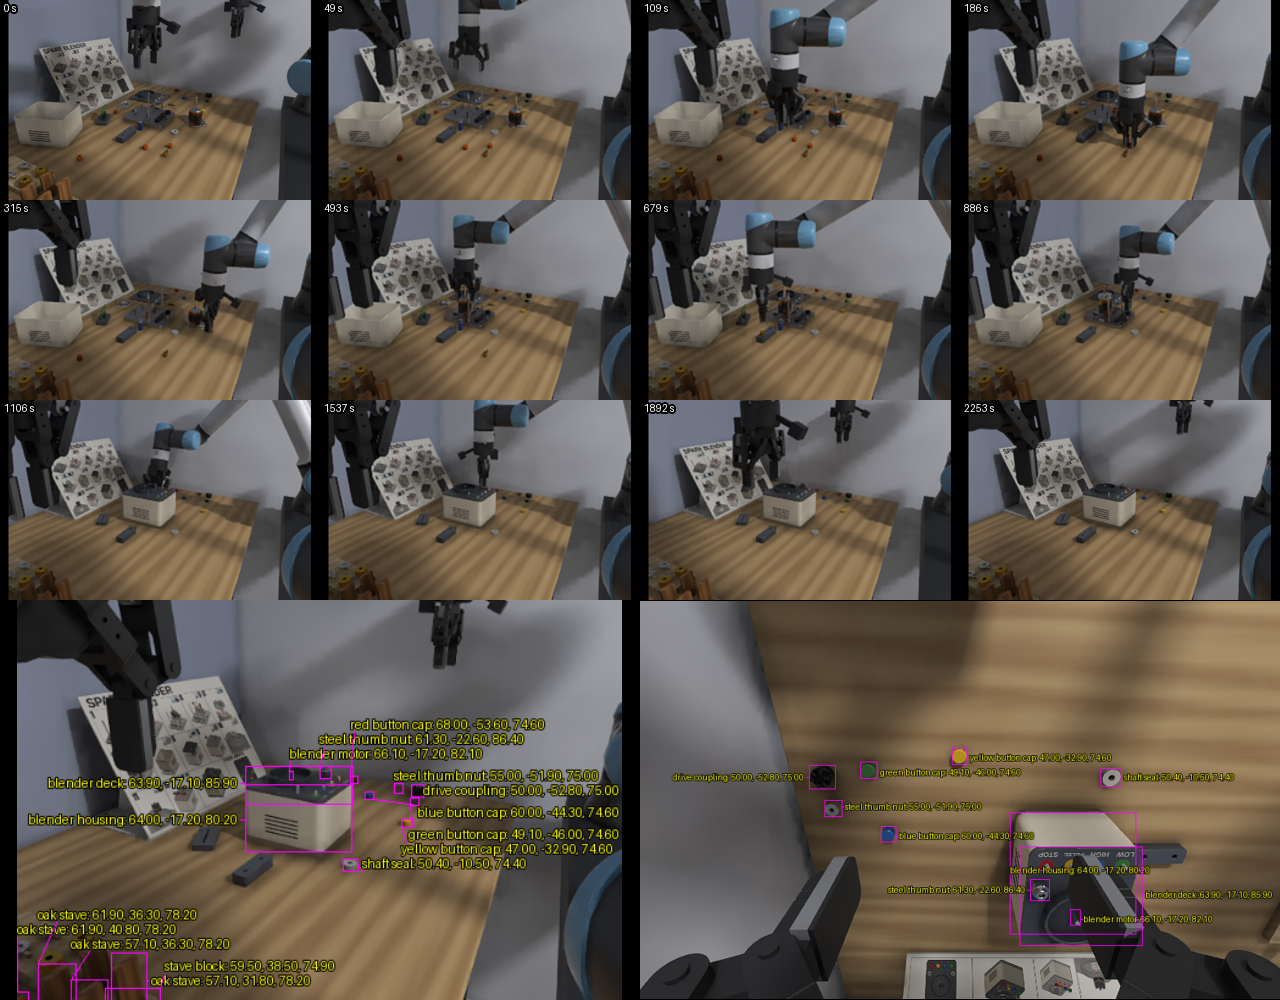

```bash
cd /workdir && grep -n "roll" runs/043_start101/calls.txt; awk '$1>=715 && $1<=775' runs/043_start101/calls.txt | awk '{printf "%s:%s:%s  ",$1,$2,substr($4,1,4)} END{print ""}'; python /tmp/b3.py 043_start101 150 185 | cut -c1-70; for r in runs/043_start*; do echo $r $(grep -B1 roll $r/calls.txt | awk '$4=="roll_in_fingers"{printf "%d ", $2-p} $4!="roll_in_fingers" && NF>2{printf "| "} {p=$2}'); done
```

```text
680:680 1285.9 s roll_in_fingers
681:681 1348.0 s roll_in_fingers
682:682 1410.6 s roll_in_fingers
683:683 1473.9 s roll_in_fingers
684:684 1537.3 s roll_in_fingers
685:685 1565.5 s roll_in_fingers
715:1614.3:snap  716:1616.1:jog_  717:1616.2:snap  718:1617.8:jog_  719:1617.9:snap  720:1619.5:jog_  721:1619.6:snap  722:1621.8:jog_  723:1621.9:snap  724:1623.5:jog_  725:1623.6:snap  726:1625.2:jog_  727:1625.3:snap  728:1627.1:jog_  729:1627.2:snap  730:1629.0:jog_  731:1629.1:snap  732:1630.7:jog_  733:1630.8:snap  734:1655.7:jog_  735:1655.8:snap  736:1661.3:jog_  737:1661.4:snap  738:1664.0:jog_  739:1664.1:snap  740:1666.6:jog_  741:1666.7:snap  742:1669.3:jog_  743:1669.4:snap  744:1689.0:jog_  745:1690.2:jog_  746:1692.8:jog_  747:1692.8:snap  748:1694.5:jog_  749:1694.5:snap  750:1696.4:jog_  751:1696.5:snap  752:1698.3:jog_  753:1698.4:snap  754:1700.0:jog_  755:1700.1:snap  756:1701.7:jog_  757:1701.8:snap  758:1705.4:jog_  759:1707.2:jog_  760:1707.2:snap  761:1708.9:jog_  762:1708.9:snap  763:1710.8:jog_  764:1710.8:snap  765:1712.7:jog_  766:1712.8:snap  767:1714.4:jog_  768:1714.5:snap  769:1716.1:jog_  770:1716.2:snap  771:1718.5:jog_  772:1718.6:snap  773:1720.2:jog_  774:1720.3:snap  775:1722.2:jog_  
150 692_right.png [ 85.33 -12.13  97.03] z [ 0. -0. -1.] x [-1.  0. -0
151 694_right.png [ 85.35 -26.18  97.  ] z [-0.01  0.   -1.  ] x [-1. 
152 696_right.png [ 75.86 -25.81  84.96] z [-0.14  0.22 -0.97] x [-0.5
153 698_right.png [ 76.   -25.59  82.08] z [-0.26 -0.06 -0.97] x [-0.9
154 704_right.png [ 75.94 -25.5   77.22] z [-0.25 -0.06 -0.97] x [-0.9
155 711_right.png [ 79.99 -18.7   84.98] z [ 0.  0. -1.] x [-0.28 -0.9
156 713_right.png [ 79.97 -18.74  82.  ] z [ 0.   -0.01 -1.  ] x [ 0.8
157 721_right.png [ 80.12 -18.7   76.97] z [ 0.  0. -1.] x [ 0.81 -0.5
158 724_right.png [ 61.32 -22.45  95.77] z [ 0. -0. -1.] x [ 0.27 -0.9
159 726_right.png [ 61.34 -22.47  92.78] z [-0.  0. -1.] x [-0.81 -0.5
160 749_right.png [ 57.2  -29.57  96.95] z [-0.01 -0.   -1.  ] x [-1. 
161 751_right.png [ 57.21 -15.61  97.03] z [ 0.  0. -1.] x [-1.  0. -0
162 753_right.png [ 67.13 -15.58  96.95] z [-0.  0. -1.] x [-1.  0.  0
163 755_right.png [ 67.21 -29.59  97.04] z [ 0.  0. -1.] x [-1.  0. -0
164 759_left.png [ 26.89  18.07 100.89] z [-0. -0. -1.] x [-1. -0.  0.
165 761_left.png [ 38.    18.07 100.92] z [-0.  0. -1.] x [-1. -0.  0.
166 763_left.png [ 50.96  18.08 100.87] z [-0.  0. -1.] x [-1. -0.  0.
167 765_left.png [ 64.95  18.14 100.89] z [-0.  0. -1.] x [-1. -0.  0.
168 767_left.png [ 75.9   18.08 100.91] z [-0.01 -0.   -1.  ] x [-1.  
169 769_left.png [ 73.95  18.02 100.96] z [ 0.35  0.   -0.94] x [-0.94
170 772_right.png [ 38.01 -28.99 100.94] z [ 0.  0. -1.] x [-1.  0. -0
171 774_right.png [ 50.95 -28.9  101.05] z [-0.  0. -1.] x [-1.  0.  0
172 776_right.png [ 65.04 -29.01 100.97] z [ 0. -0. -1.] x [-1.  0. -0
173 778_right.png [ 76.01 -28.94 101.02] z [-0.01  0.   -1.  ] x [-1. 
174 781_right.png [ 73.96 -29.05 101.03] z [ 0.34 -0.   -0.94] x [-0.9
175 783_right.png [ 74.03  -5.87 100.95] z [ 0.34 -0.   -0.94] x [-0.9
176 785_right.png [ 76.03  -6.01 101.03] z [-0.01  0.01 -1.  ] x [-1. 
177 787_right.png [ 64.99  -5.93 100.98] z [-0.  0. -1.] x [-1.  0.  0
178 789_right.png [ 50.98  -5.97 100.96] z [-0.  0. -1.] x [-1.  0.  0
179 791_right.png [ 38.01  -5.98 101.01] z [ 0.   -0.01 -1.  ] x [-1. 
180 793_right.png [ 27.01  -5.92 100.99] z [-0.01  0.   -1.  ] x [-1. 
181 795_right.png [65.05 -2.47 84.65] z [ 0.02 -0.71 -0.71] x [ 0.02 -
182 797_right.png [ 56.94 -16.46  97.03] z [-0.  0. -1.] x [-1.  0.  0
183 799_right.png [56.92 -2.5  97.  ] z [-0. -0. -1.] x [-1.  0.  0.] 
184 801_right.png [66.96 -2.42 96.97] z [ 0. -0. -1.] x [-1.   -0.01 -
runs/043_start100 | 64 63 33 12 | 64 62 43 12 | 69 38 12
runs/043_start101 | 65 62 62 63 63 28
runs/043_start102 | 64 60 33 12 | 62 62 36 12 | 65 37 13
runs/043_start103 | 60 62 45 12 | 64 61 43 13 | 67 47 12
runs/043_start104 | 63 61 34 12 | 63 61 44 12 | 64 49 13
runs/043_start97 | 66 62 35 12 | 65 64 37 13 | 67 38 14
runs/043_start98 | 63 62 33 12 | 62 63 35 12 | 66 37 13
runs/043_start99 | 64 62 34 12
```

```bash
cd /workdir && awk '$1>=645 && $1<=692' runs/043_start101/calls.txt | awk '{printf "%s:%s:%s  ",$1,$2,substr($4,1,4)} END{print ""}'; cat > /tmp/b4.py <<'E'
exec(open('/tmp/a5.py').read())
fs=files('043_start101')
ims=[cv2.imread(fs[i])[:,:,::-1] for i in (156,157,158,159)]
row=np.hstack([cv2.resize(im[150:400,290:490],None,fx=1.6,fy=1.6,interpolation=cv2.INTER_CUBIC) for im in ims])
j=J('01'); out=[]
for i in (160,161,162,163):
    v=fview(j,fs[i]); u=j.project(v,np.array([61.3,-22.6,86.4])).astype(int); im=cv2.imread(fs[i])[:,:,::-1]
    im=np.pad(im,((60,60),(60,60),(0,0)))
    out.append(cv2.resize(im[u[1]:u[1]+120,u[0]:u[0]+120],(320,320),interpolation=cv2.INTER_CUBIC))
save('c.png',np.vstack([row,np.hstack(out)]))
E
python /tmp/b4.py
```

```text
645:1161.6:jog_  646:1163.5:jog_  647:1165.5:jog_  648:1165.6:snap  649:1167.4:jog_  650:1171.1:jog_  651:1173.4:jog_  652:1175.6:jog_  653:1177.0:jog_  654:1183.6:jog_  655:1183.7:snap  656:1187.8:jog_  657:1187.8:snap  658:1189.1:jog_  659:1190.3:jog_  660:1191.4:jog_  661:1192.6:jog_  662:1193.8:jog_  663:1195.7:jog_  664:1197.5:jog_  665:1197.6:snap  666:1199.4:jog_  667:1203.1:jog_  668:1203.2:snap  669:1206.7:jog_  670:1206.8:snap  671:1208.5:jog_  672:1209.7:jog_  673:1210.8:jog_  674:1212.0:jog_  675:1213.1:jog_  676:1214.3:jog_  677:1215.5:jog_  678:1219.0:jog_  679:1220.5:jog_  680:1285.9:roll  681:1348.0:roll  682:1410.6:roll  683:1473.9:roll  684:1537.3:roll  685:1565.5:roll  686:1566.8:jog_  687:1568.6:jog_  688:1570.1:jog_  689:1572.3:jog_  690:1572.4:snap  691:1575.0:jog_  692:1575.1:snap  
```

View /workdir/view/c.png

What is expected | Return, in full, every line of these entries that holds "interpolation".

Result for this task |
row=np.hstack([cv2.resize(im[150:400,290:490],None,fx=1.6,fy=1.6,interpolation=cv2.INTER_CUBIC) for im in ims])
    out.append(cv2.resize(im[u[1]:u[1]+120,u[0]:u[0]+120],(320,320),interpolation=cv2.INTER_CUBIC))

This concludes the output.